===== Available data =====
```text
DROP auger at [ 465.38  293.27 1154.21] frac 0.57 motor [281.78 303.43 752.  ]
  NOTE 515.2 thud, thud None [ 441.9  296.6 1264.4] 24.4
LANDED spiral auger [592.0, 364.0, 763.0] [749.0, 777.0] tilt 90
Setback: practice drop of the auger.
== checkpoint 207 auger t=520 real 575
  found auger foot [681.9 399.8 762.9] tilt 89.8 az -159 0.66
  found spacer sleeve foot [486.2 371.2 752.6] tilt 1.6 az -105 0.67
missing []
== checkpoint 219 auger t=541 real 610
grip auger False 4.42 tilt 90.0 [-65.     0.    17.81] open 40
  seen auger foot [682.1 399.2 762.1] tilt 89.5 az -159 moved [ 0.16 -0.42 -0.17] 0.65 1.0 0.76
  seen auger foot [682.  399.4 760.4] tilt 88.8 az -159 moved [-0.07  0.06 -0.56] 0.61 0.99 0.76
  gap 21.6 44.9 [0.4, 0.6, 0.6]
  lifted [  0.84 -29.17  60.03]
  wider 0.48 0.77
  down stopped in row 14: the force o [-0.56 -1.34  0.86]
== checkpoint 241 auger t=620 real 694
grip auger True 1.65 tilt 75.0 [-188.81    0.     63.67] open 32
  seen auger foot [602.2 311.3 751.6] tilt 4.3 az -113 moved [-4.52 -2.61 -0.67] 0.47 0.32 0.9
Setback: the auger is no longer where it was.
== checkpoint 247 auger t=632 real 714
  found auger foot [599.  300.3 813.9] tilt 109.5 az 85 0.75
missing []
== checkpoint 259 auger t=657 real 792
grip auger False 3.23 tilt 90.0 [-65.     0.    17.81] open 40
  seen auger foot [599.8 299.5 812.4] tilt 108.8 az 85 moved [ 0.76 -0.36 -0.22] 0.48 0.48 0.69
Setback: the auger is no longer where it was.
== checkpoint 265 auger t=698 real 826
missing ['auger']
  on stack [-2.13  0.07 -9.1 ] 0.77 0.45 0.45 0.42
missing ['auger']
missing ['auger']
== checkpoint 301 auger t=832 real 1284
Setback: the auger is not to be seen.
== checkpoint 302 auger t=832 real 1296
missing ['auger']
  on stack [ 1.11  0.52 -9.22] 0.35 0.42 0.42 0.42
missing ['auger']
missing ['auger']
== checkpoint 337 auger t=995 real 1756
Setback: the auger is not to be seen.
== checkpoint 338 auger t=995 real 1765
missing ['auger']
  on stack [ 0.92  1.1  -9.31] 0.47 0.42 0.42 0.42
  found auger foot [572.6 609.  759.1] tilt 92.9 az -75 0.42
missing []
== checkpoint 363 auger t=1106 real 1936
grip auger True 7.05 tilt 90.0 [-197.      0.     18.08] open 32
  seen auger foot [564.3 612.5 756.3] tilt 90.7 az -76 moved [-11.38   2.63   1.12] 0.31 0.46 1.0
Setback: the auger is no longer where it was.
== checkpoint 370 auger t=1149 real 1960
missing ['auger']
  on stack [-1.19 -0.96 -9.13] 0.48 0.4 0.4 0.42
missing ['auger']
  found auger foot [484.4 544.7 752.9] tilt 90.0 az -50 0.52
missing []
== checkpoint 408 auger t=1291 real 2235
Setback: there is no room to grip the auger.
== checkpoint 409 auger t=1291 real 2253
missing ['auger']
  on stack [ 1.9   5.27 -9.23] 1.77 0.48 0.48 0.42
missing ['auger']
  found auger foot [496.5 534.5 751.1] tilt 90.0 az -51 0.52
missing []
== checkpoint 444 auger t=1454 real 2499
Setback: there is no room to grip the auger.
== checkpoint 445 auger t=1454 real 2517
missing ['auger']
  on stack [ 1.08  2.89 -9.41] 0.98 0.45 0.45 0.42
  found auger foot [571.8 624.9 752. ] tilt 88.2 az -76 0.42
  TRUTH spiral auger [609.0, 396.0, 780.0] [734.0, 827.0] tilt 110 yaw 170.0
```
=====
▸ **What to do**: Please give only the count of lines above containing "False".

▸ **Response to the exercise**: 2